In the late 7th century BCE, Judah became a vassal state of the Neo-Babylonian Empire. There were rival factions at the court in Jerusalem, some supporting loyalty to Babylon and others urging rebellion. In the early years of the 6th century BCE, despite the strong remonstrances of the prophet Jeremiah and others, the Judahite king Jehoiakim revolted against Nebuchadnezzar II. The revolt failed, and in 597 BCE, many Judahites, including the prophet Ezekiel, were exiled to Babylon. A few years later, Judah revolted yet again. In 589, Nebuchadnezzar again besieged Jerusalem, and many Jews fled to Moab, Ammon, Edom, and other countries to seek refuge. The city fell after an 18-month siege, and Nebuchadnezzar again pillaged and destroyed Jerusalem and burned the Temple in Jerusalem. Thus, by 586 BCE, much of Judah was devastated; the royal family, the priesthood, and the scribes, the country's elite, were in exile in Babylon, and the former kingdom suffered a steep decline in economy and population.

==== Jewish exile to Babylon ====

The numbers of those who were deported to Babylon or made their way to Egypt and the remnants that remained in Yehud Province and surrounding countries are subject to academic debate. The Book of Jeremiah reports that a total of 4,600 were exiled to Babylon. To such numbers must be added those deported by Nebuchadnezzar in 597 BCE after the first siege to Jerusalem, when he deported the king of Judah, Jeconiah. His court, other prominent citizens, craftsmen, and a sizable portion of the Jewish population of Judah, numbering about 10,000. The Book of Kings also suggests 8,000.

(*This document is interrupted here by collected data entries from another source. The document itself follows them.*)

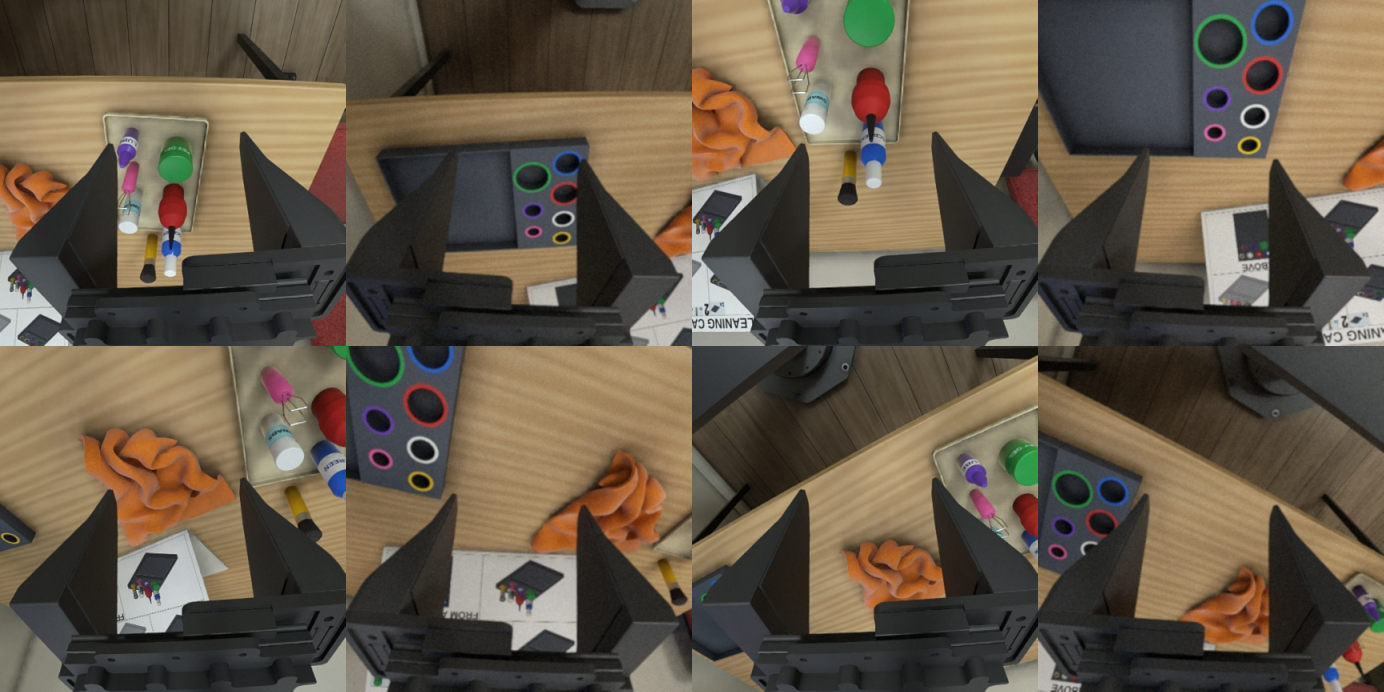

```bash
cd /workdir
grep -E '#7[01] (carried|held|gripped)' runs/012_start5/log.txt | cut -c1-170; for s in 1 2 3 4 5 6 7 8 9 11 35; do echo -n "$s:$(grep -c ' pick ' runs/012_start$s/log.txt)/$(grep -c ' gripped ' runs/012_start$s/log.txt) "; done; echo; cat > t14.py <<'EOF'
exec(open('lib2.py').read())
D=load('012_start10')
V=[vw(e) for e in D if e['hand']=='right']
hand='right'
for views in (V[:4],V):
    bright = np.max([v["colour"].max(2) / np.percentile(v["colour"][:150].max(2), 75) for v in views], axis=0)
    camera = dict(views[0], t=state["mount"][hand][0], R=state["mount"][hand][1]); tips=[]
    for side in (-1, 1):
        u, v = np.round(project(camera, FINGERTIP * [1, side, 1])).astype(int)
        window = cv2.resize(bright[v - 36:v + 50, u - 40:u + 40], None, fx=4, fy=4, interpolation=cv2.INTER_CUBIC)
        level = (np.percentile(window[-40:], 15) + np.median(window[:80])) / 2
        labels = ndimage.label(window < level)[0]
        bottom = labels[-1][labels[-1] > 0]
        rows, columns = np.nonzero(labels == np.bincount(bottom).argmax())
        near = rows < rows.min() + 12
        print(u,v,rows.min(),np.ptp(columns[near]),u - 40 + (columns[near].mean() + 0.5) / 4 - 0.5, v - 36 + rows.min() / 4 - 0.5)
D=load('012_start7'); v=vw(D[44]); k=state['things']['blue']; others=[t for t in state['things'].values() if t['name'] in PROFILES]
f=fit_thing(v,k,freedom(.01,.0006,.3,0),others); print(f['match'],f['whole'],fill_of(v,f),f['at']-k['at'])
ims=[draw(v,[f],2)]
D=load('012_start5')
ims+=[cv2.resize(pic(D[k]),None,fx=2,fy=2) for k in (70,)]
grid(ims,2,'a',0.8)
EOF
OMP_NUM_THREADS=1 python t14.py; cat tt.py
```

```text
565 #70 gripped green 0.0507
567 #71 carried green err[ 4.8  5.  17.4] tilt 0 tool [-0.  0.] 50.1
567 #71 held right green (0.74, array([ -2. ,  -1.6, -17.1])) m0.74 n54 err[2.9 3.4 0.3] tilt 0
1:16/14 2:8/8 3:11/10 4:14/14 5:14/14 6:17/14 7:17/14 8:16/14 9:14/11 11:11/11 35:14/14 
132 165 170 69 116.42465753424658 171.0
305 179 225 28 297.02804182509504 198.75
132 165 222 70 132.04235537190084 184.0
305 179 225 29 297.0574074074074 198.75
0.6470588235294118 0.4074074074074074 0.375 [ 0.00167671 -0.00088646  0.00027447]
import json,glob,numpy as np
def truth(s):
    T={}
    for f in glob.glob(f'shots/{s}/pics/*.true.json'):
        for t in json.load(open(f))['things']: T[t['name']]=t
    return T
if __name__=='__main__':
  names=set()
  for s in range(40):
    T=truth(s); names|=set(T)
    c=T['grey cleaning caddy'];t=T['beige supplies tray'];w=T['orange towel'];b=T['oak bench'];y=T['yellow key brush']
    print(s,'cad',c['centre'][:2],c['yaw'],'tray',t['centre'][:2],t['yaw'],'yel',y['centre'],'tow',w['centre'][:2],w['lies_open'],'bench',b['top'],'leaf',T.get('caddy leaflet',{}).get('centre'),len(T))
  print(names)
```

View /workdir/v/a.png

==== Babylonian province of Judah ====

The former kingdom of Judah then became the Babylonian province Yehud, with Gedaliah, a native Judahite, as governor (or possibly ruling as a puppet king). According to Miller and Hayes, the province included the towns of Bethel in the north, Mizpah, Jericho in the east, Jerusalem, Beth-Zur in the west and En-Gedi in the south. The administrative centre of the province was Mizpah. On hearing of the appointment, the Jews who had taken refuge in surrounding countries returned to Judah. However, before long, Gedaliah was assassinated by a member of the former royal house, and the Babylonian garrison was killed, triggering a mass movement of refugees to Egypt. In Egypt, the refugees settled in Migdol, Tahpanhes, Noph, and Pathros, and Jeremiah went with them as moral guardian.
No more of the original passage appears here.